All of these contain strings that are targets for the gate’s checks.

Allow Pattern Definitions to Prevent Gate Self-contradiction

The solution for meta-content is Level 2 (code-stripping). Text explained within code blocks or inline code is excluded from detection.

If a failure disclosure article writes “7 placeholders called HUMAN_INPUT remained,” the rule is to denote HUMAN_INPUT as inline code enclosed in backticks. After stripping, the string becomes “7 placeholders called remained,” and it won’t trigger G1.

This can be solved structurally just by deciding on writing rules. By combining the writing convention—“when explaining HUMAN_INPUT in meta-content, enclose it in inline code or code blocks”—with the Level 2 gate implementation, self-contradiction does not occur.


Assigning Appropriate Analysis Levels by Rule

G1 / G2 → Level 2 or higher (code-stripped regex)

As shown in the previous section’s specific examples, Level 2 is appropriate for G1 (remaining HUMAN_INPUT) and G2 (dead link). Detection is limited to specific formats after removing code contexts.

G10 → Level 3 (proximity + allow-list)

G10 (brand rule self-reference check) requires Level 3. Determining whether the word company refers to ourselves is judged within a proximity window after excluding via allow-lists and externalReferencePatterns.

W Series → Design for Keeping Plain Matches as Warns

W rules (rate-limit, description length, etc.) are judged using plain matches, and the results are recorded as warns. Since they are not fails, publication is not stopped. The reviewer makes a judgment by checking the number and content of warns.

Whether to promote a W rule to a fail is judged through operation. If a situation where “10 articles with short descriptions are released every week” continues, we can consider changing W4 to a fail. Start with warns and judge based on operational data.

At this point, no rules have been promoted from warn to fail. Rather, there is one example of the opposite. G1 (remaining HUMAN_INPUT) was initially operated as “warn at draft / fail at publication,” but once we implemented a mechanism on the render side where isPublished() automatically treats articles containing HUMAN_INPUT as private, we demoted the gate side to always warn. This is to ensure that articles in the middle of being written don’t stop the build, a decision to absorb double defense at the render layer instead of the gate.

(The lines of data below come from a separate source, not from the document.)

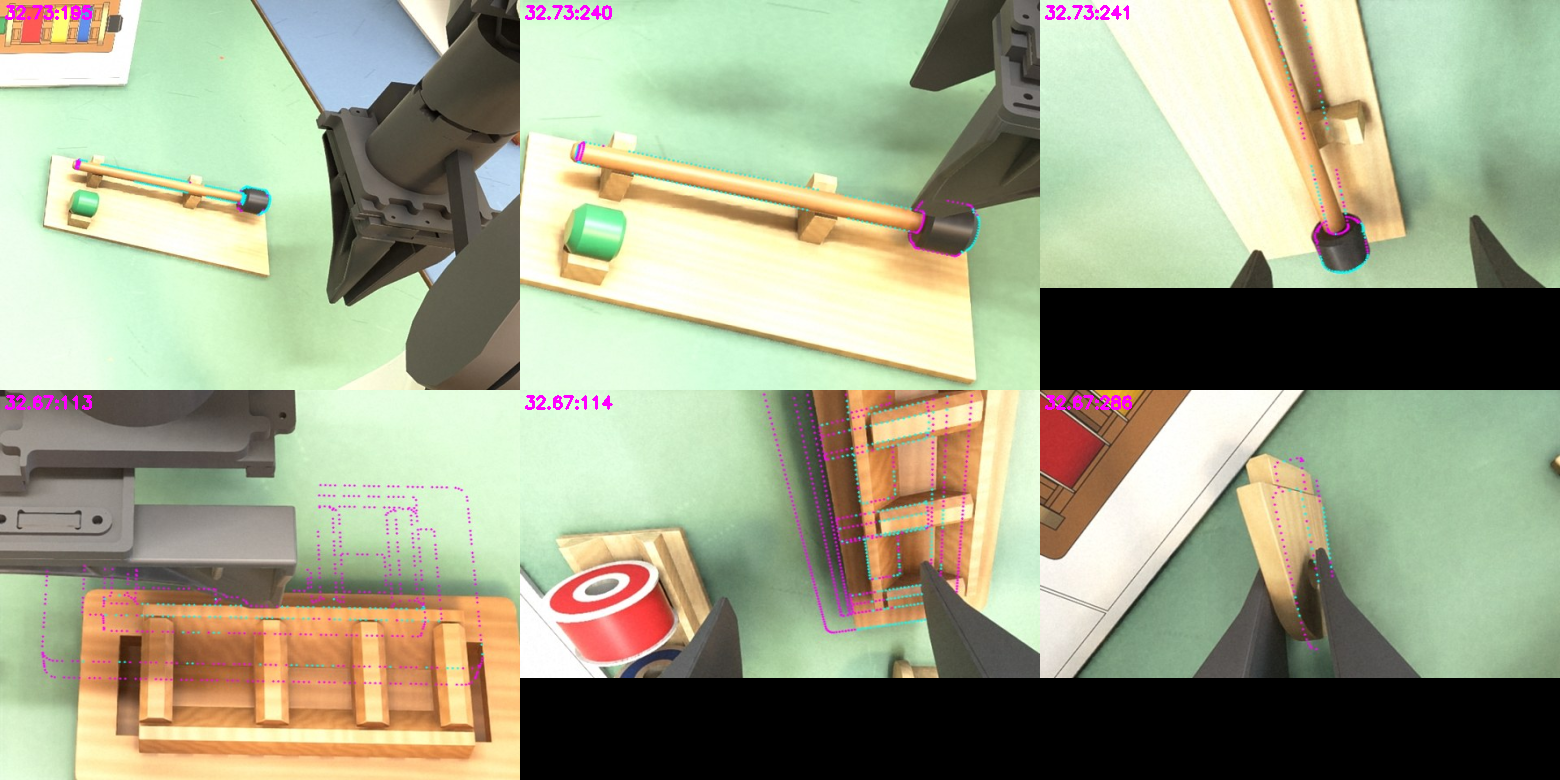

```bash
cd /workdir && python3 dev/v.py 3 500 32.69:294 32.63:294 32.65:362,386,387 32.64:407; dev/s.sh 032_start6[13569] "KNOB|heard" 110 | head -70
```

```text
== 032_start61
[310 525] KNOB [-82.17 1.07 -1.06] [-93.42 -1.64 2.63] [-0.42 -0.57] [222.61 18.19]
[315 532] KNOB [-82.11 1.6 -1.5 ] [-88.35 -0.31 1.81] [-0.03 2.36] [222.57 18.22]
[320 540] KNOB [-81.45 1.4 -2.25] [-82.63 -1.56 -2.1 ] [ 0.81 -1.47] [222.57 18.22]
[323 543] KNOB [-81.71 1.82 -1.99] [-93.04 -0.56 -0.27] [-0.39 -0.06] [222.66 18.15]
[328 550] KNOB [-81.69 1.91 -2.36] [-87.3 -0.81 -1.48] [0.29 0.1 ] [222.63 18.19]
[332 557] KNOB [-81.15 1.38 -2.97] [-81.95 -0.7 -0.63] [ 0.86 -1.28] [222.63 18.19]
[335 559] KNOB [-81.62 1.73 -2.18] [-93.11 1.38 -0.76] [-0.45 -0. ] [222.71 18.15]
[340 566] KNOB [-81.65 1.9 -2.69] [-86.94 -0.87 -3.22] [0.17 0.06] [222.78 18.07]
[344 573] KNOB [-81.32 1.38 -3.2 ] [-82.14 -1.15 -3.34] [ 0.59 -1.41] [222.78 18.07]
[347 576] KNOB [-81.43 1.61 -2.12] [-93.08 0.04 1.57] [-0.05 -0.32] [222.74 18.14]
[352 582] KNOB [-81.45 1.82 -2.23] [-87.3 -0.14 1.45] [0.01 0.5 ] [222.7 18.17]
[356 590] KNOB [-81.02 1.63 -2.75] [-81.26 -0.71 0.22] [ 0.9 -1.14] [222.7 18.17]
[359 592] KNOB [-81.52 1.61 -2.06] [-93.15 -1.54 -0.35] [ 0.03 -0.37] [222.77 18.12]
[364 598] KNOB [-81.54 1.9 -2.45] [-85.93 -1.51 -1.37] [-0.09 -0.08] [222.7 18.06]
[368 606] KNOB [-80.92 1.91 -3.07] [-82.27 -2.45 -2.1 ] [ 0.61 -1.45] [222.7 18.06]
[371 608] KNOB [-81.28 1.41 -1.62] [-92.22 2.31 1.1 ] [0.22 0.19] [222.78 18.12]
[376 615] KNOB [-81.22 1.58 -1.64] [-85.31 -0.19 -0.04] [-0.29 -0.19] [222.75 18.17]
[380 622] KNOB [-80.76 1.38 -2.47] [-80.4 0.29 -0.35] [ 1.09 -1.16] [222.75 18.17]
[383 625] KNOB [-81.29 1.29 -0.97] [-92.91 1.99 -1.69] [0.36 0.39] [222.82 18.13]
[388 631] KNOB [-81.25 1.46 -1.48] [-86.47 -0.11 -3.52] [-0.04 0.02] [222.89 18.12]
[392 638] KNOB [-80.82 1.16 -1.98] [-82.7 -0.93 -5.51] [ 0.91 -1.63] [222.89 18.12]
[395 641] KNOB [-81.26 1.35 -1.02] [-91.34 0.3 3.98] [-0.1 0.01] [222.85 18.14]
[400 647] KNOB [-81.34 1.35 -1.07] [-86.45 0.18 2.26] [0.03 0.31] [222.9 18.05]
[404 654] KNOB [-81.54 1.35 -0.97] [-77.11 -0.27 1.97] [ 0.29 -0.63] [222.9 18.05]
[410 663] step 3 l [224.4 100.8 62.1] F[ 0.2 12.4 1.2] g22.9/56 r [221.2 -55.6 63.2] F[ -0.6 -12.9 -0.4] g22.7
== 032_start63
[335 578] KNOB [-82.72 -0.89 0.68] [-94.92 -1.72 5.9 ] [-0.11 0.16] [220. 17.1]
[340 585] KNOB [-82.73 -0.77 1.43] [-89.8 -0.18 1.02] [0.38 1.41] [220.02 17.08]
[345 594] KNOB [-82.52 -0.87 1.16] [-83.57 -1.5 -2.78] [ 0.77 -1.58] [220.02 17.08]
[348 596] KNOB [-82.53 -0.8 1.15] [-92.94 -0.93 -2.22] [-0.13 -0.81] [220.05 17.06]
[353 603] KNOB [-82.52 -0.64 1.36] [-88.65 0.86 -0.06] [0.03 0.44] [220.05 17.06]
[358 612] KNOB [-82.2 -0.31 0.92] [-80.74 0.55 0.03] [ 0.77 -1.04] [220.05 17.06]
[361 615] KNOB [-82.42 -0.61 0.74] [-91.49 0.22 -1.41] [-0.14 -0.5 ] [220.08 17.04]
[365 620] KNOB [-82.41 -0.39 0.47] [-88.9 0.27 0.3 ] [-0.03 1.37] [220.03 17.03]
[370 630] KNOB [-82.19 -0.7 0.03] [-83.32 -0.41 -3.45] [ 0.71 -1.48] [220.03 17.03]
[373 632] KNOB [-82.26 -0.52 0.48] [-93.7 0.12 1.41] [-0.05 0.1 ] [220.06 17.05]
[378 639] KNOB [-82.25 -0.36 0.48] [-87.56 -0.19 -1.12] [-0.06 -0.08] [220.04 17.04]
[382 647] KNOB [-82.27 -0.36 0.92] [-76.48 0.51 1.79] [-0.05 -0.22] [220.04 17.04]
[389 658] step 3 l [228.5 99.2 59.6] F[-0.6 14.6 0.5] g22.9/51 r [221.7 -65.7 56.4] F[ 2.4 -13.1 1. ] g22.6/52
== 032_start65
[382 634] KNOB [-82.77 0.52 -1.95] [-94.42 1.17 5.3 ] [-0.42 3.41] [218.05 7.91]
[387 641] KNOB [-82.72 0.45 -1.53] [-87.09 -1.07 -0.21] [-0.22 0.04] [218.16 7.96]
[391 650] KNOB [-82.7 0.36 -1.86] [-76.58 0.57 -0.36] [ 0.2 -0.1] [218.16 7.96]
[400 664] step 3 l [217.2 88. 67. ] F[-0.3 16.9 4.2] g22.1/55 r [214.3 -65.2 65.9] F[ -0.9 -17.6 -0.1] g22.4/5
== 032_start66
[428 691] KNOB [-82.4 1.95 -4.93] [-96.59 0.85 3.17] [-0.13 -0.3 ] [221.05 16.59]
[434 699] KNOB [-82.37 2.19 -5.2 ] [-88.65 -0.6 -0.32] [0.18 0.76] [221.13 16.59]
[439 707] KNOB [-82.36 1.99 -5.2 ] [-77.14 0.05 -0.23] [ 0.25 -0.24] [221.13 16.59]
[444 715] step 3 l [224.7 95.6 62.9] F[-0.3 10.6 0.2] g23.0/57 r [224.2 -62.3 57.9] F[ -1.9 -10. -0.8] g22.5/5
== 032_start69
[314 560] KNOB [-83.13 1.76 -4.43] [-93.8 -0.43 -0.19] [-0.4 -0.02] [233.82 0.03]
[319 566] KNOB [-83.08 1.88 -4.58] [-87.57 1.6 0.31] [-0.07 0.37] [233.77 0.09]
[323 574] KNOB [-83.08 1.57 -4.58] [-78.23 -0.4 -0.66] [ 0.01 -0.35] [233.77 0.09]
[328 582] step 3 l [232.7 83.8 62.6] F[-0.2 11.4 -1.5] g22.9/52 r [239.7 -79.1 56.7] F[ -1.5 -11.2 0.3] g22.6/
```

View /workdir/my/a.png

W4, W5, and W7 are operated as warns as originally designed. Description/title length and series inconsistencies haven’t reached thresholds like “10 per week” in operational data, and the current system where reviewers look at warns and make individual judgments is functioning sufficiently.


Summary

The balance between false positives and false negatives in the gate can be achieved by a design that “assigns appropriate analysis levels to rules and differentiates between fail and warn.”

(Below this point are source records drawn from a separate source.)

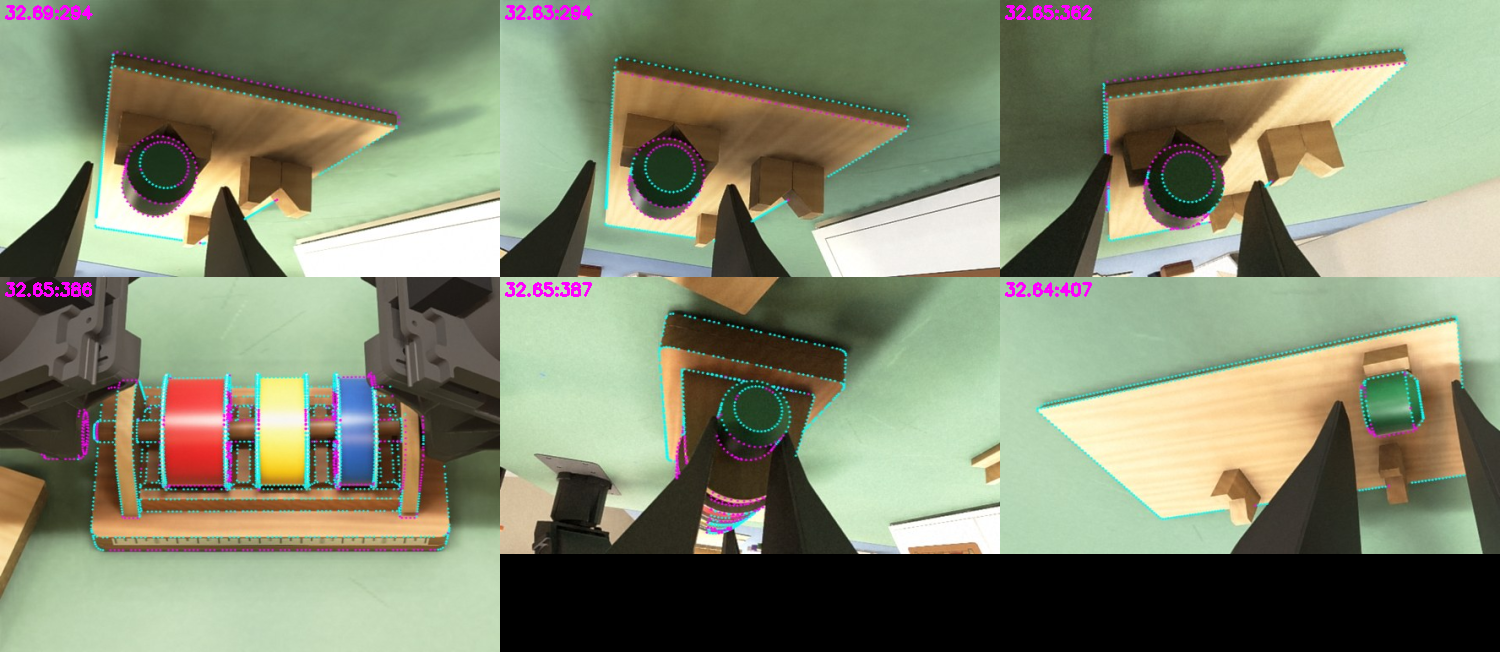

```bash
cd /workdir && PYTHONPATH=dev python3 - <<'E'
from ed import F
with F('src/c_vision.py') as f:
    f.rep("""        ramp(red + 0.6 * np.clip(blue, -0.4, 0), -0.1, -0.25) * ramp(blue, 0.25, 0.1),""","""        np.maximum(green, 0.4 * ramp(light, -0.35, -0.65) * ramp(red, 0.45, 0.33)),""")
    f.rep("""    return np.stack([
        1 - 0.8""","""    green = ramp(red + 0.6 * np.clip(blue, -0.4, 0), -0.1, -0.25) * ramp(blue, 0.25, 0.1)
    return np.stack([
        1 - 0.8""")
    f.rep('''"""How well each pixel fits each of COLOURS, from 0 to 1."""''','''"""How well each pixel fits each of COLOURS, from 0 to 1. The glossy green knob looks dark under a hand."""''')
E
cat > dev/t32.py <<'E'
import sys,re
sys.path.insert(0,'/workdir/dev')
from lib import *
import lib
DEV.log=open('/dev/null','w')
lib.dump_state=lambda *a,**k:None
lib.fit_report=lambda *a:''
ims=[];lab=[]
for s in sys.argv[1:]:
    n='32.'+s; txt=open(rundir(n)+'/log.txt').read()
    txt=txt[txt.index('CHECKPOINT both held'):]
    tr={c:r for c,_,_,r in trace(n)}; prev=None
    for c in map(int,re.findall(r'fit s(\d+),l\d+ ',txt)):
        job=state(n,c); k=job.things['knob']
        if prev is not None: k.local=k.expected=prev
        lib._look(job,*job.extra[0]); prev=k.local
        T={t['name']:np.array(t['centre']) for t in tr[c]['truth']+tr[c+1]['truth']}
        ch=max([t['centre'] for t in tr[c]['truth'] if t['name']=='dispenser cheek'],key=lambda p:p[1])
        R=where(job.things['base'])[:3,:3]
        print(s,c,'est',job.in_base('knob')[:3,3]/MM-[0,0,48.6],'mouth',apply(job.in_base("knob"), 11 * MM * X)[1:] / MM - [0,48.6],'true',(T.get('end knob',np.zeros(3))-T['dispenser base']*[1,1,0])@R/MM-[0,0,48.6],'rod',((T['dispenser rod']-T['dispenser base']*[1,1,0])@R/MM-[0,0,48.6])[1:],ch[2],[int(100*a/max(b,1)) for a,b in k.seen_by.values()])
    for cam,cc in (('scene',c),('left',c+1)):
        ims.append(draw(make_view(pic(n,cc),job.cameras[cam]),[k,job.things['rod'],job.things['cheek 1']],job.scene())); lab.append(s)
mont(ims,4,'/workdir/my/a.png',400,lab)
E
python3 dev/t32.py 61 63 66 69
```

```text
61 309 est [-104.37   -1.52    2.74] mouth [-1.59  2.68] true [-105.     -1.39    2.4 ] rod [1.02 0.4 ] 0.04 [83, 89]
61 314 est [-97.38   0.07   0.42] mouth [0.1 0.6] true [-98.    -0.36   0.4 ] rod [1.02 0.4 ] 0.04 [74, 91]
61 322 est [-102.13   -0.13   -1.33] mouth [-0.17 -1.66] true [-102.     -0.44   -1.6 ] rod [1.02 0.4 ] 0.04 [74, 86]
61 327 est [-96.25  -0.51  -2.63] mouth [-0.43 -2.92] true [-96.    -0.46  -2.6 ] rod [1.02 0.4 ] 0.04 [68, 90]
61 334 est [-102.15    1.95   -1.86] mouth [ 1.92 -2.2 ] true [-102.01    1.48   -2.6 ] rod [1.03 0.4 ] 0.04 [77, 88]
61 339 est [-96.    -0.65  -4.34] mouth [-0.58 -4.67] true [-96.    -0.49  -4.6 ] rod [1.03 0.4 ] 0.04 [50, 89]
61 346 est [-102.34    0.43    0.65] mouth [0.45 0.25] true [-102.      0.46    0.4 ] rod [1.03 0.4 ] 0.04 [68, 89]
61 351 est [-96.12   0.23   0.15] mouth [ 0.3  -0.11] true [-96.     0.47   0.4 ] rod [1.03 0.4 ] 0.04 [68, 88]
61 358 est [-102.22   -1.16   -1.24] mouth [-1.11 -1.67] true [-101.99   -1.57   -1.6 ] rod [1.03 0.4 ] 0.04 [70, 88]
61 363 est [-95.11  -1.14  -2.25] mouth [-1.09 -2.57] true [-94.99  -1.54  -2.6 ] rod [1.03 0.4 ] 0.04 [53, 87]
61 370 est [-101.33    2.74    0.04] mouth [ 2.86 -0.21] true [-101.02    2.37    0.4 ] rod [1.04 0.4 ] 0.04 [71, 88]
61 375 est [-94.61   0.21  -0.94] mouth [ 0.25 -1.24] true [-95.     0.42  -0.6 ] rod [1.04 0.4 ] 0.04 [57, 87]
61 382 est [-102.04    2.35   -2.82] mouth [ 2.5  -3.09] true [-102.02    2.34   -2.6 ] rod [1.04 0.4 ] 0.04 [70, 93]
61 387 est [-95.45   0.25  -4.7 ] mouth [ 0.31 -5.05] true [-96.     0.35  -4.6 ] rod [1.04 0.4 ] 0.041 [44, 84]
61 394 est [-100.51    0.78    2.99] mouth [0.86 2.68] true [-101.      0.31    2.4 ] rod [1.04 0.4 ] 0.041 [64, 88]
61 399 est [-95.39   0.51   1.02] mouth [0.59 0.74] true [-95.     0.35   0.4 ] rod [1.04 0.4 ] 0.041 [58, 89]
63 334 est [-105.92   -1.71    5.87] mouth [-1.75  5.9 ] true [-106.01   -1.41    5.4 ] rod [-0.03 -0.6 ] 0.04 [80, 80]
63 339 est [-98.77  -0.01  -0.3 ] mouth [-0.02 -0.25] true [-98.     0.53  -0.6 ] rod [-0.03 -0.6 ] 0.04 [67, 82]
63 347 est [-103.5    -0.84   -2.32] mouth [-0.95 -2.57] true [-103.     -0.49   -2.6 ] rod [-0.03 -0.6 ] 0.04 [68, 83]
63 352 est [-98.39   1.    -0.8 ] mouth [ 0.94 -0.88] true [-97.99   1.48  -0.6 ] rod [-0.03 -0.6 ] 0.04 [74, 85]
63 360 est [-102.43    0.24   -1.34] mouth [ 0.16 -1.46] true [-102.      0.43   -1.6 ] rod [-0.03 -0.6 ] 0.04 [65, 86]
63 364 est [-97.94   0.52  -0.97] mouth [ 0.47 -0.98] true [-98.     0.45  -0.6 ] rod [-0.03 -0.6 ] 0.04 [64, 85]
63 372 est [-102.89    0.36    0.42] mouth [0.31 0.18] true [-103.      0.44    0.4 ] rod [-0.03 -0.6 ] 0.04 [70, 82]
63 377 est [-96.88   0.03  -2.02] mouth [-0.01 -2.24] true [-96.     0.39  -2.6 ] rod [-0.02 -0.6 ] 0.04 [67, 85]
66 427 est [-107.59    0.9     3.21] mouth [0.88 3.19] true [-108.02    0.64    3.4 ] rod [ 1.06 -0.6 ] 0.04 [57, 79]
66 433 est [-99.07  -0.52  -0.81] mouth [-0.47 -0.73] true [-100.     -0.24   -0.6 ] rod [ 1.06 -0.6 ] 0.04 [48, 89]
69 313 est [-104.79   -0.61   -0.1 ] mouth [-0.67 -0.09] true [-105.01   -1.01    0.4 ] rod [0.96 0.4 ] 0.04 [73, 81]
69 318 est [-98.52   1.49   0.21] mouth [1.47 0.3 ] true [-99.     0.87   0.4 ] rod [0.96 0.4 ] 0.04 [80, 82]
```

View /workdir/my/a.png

To summarize, there are two points:

  1. Choose the analysis level according to the nature of the rule. Strictly forbidden words use L1 (plain), detection requiring distinction between prose and code uses L2 (code-stripped), and context-dependent judgment uses L3 (proximity + allow-list).
  2. Determine the boundary between fail and warn based on “whether it is a state that must not be published”. Unfinished markers, dead links, and brand rule violations are fails; recommended violations are warns. Warns are used as information for the reviewer and are not completely automated.

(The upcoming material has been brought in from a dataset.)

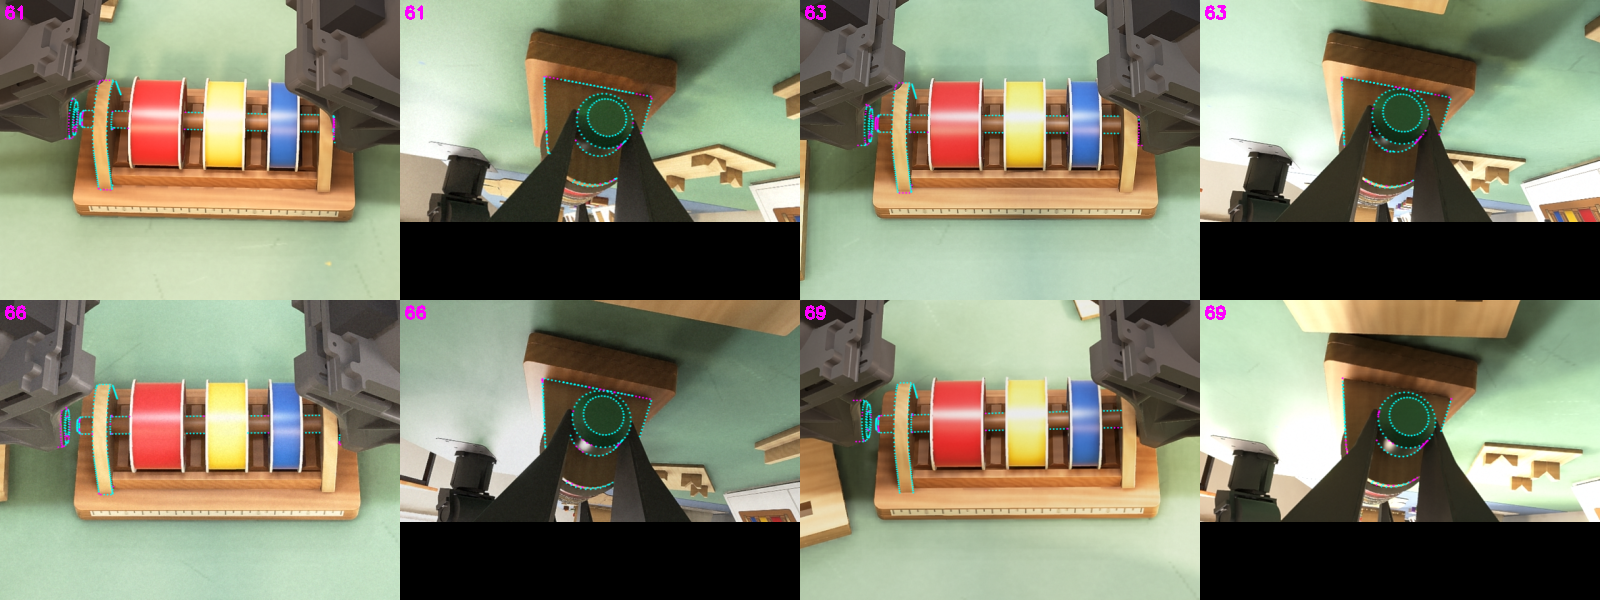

The answer to the question “will making the gate too strict make it impossible to write?” is “your analysis level is wrong.” It is expected that a gate written at Level 1 will get stuck on meta-content, and this can be resolved by moving to Level 2 or Level 3.

For details on making brand rules SSOT and allow-list design, refer to Allow-list Driven Brand Check. For technical implementation details, refer to Automating Brand Rule Machine Checks and Advancing the Pre-publish Gate.